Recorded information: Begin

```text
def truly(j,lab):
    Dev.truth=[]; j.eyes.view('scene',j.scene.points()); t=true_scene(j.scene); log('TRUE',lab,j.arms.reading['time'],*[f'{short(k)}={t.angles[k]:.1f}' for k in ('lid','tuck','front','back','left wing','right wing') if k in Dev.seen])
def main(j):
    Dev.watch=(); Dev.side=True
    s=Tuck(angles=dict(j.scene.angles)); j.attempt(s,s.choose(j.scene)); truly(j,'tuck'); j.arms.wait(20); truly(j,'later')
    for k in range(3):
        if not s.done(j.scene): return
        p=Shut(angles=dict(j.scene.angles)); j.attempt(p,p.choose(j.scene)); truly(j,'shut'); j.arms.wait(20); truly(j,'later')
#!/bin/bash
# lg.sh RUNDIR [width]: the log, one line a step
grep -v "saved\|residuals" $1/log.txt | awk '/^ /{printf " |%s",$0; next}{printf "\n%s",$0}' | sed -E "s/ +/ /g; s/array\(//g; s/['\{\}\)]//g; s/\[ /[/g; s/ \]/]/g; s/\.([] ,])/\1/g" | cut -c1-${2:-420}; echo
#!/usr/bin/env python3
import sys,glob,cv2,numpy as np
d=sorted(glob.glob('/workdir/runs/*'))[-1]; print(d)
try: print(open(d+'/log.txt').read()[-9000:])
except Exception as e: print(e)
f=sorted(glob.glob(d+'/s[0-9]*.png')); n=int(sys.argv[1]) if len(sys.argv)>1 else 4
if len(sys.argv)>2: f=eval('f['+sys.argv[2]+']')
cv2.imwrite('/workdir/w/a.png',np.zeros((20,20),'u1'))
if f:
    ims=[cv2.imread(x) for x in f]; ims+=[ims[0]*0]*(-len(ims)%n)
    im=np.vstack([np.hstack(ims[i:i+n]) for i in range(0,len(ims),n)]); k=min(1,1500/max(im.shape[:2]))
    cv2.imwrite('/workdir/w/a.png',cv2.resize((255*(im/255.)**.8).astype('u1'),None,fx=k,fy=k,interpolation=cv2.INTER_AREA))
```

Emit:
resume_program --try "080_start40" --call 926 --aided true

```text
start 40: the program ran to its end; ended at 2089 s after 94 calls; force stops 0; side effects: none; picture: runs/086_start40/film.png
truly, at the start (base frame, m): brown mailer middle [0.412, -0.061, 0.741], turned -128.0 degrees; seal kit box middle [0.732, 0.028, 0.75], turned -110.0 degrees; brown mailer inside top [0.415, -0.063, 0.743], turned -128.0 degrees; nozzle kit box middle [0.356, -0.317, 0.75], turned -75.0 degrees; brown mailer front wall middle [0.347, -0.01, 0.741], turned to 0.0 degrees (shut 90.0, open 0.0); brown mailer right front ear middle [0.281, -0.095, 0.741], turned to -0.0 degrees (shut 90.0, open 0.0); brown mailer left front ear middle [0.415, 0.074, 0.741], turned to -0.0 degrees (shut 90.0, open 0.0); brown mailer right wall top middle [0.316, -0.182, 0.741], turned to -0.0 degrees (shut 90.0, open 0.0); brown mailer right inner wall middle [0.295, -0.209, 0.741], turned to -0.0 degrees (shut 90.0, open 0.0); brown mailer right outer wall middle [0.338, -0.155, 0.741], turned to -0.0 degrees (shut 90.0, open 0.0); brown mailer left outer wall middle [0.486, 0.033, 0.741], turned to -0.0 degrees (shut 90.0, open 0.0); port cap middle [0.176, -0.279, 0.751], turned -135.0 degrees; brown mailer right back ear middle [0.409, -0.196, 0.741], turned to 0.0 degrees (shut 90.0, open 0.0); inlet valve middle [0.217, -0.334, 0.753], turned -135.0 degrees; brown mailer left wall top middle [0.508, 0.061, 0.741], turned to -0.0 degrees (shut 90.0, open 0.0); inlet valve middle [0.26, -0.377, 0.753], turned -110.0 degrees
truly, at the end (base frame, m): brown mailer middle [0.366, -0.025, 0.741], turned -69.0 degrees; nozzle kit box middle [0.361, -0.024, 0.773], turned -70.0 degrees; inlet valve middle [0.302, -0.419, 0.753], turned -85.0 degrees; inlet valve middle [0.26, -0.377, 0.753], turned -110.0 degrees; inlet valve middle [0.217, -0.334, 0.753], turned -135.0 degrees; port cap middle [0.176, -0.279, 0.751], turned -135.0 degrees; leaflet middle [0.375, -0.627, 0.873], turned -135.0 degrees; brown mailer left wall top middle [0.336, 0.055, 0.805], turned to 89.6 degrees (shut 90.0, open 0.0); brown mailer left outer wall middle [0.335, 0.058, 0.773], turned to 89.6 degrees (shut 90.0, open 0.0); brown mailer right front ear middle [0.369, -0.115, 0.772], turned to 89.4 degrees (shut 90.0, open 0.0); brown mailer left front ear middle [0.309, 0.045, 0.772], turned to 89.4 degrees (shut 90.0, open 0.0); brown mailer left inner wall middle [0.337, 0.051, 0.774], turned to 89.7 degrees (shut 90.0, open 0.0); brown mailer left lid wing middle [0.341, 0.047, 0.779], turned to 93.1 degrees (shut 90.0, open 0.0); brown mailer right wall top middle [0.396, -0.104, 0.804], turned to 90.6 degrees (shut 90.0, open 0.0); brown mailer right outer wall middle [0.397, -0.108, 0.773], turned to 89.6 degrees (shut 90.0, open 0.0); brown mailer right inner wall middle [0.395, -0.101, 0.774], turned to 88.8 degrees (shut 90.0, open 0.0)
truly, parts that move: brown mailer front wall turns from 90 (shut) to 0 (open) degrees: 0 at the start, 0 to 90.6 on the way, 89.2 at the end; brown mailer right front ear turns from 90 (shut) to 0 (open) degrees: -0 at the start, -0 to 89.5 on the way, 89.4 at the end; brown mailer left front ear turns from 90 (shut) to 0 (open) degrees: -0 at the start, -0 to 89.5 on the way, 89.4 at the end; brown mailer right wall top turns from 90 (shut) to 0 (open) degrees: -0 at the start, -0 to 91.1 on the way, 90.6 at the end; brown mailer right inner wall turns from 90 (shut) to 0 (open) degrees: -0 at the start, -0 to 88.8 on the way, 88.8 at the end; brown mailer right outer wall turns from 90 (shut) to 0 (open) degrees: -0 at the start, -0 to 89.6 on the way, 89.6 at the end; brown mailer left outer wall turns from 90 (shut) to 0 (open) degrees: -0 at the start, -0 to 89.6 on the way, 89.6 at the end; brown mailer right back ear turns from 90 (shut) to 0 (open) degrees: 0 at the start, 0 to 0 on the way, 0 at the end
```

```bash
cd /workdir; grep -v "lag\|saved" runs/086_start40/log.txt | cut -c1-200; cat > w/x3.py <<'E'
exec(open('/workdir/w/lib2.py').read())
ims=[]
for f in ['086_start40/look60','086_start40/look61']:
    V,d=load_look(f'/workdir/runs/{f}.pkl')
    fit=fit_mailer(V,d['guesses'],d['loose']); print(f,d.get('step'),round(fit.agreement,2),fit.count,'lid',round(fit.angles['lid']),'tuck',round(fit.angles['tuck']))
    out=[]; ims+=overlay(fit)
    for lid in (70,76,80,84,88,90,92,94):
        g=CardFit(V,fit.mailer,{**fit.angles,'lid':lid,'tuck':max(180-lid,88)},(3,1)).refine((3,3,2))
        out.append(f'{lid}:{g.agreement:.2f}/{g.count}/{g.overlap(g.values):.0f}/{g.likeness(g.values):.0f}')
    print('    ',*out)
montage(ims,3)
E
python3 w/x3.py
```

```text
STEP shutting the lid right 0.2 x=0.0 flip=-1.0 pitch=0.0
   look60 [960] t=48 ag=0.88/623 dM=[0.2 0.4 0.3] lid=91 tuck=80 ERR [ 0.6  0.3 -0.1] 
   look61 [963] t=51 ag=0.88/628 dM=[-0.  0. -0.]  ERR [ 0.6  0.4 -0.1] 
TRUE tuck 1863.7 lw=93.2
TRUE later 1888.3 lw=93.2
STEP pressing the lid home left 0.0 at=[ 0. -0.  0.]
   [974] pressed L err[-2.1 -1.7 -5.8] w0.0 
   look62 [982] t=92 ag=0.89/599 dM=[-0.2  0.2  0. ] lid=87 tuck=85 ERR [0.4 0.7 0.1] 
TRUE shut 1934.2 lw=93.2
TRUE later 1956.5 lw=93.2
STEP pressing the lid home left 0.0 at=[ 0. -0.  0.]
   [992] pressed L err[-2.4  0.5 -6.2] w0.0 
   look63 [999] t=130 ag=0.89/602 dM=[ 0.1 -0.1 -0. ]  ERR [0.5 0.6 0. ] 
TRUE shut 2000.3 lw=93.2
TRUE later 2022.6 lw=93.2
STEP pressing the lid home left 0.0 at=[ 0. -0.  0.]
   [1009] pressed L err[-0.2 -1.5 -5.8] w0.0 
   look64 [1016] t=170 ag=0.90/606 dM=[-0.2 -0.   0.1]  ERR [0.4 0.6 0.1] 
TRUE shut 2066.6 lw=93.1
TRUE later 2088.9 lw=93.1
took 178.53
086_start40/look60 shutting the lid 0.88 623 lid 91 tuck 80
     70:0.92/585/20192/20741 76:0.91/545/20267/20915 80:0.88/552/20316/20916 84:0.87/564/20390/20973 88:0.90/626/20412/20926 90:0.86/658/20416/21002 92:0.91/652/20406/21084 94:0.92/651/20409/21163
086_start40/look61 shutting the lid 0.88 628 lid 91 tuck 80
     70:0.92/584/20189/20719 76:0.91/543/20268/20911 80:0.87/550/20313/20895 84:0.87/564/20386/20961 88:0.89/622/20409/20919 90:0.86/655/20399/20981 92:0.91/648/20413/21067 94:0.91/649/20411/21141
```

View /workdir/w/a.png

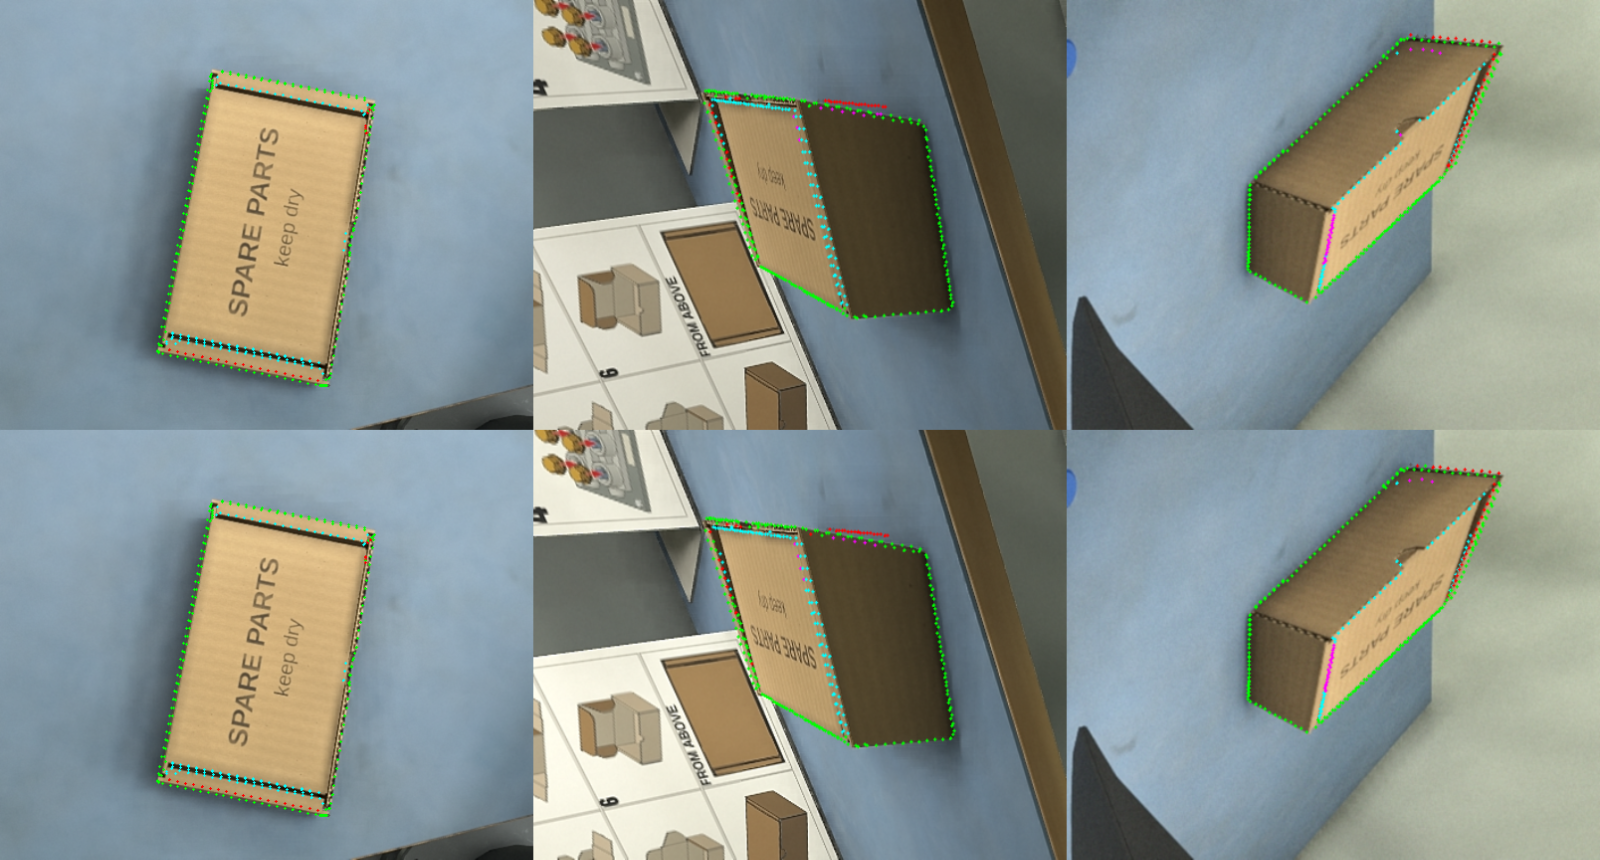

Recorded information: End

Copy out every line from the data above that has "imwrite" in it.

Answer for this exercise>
cv2.imwrite('/workdir/w/a.png',np.zeros((20,20),'u1'))
    cv2.imwrite('/workdir/w/a.png',cv2.resize((255*(im/255.)**.8).astype('u1'),None,fx=k,fy=k,interpolation=cv2.INTER_AREA))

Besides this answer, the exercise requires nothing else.